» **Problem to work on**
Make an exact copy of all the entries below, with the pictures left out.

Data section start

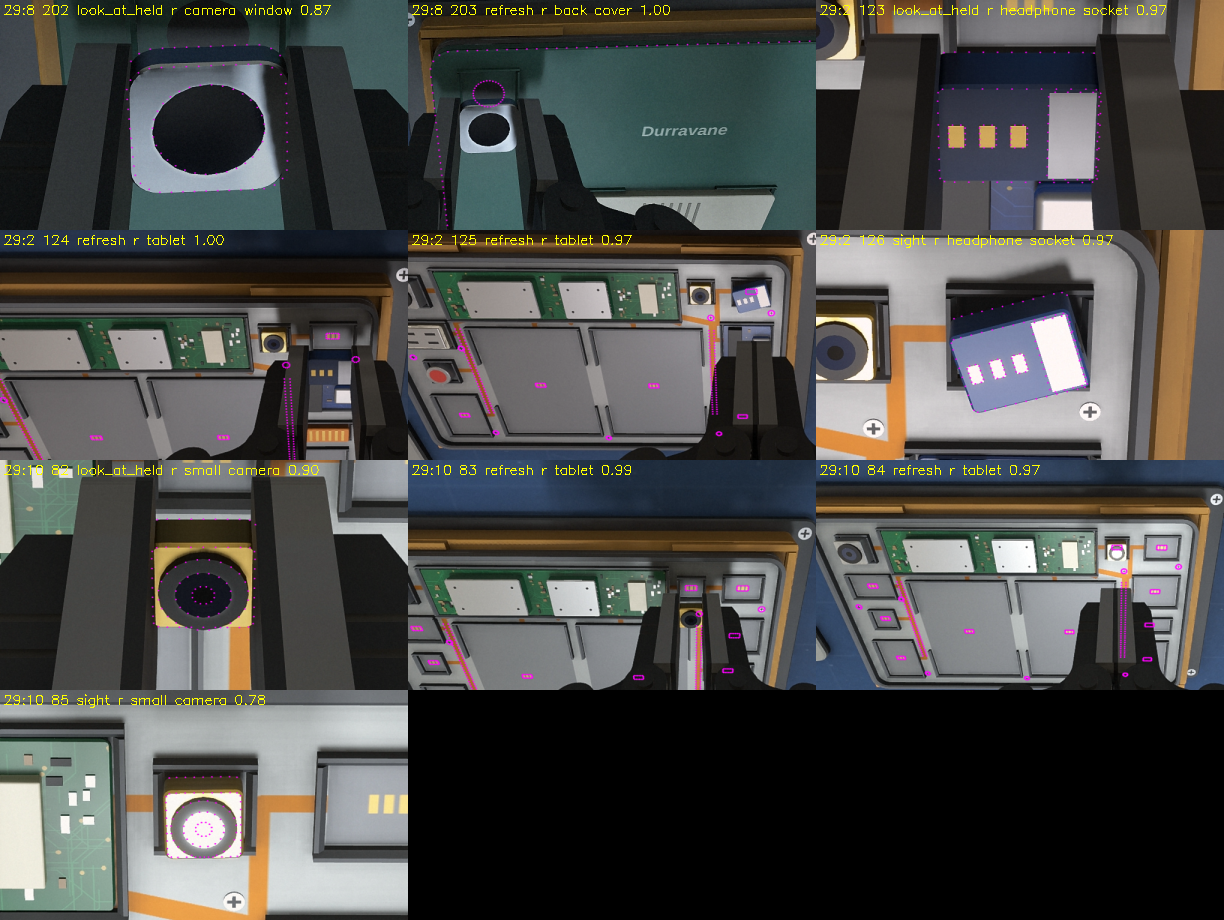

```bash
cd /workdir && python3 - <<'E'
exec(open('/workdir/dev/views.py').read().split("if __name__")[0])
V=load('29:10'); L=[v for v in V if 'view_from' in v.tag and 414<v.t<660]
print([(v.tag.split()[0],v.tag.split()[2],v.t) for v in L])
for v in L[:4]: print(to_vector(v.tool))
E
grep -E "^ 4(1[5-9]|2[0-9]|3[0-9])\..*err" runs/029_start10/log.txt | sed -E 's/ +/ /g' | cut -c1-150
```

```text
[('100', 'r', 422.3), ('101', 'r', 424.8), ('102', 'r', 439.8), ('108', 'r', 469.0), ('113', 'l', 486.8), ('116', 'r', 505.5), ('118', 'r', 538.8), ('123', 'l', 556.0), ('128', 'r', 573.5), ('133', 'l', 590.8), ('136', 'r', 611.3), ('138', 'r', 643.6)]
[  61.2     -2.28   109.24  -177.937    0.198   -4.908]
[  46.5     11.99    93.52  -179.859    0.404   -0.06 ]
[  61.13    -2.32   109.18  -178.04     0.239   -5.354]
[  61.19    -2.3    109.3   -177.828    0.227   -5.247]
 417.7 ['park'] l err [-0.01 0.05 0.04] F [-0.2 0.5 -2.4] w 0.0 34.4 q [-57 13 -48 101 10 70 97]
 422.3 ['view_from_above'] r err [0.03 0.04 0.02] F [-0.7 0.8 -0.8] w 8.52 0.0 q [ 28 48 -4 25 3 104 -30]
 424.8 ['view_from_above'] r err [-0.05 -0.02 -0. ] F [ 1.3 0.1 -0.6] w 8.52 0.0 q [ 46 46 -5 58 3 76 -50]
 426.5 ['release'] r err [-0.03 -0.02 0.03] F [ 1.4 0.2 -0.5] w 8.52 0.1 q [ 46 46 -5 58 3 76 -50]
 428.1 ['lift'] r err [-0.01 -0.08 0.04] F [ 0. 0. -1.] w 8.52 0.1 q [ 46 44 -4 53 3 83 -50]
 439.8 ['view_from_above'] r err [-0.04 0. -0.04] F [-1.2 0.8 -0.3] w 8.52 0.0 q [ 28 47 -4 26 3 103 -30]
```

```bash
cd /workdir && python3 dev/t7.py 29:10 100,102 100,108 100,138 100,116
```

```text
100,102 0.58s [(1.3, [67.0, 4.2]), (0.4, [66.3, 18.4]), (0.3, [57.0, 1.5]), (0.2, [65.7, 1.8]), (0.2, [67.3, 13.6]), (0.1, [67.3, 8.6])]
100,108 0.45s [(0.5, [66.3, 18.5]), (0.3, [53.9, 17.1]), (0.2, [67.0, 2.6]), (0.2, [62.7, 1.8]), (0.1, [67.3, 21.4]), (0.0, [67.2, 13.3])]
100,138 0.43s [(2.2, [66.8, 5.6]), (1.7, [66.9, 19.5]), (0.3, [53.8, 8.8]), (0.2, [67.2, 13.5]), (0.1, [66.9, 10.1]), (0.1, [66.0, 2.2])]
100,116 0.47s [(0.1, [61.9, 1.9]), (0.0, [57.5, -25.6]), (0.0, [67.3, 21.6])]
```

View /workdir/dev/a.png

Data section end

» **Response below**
```bash
cd /workdir && python3 - <<'E'
exec(open('/workdir/dev/views.py').read().split("if __name__")[0])
V=load('29:10'); L=[v for v in V if 'view_from' in v.tag and 414<v.t<660]
print([(v.tag.split()[0],v.tag.split()[2],v.t) for v in L])
for v in L[:4]: print(to_vector(v.tool))
E
grep -E "^ 4(1[5-9]|2[0-9]|3[0-9])\..*err" runs/029_start10/log.txt | sed -E 's/ +/ /g' | cut -c1-150
```

```text
[('100', 'r', 422.3), ('101', 'r', 424.8), ('102', 'r', 439.8), ('108', 'r', 469.0), ('113', 'l', 486.8), ('116', 'r', 505.5), ('118', 'r', 538.8), ('123', 'l', 556.0), ('128', 'r', 573.5), ('133', 'l', 590.8), ('136', 'r', 611.3), ('138', 'r', 643.6)]
[  61.2     -2.28   109.24  -177.937    0.198   -4.908]
[  46.5     11.99    93.52  -179.859    0.404   -0.06 ]
[  61.13    -2.32   109.18  -178.04     0.239   -5.354]
[  61.19    -2.3    109.3   -177.828    0.227   -5.247]
 417.7 ['park'] l err [-0.01 0.05 0.04] F [-0.2 0.5 -2.4] w 0.0 34.4 q [-57 13 -48 101 10 70 97]
 422.3 ['view_from_above'] r err [0.03 0.04 0.02] F [-0.7 0.8 -0.8] w 8.52 0.0 q [ 28 48 -4 25 3 104 -30]
 424.8 ['view_from_above'] r err [-0.05 -0.02 -0. ] F [ 1.3 0.1 -0.6] w 8.52 0.0 q [ 46 46 -5 58 3 76 -50]
 426.5 ['release'] r err [-0.03 -0.02 0.03] F [ 1.4 0.2 -0.5] w 8.52 0.1 q [ 46 46 -5 58 3 76 -50]
 428.1 ['lift'] r err [-0.01 -0.08 0.04] F [ 0. 0. -1.] w 8.52 0.1 q [ 46 44 -4 53 3 83 -50]
 439.8 ['view_from_above'] r err [-0.04 0. -0.04] F [-1.2 0.8 -0.3] w 8.52 0.0 q [ 28 47 -4 26 3 103 -30]
```

```bash
cd /workdir && python3 dev/t7.py 29:10 100,102 100,108 100,138 100,116
```

```text
100,102 0.58s [(1.3, [67.0, 4.2]), (0.4, [66.3, 18.4]), (0.3, [57.0, 1.5]), (0.2, [65.7, 1.8]), (0.2, [67.3, 13.6]), (0.1, [67.3, 8.6])]
100,108 0.45s [(0.5, [66.3, 18.5]), (0.3, [53.9, 17.1]), (0.2, [67.0, 2.6]), (0.2, [62.7, 1.8]), (0.1, [67.3, 21.4]), (0.0, [67.2, 13.3])]
100,138 0.43s [(2.2, [66.8, 5.6]), (1.7, [66.9, 19.5]), (0.3, [53.8, 8.8]), (0.2, [67.2, 13.5]), (0.1, [66.9, 10.1]), (0.1, [66.0, 2.2])]
100,116 0.47s [(0.1, [61.9, 1.9]), (0.0, [57.5, -25.6]), (0.0, [67.3, 21.6])]
```

View /workdir/dev/a.png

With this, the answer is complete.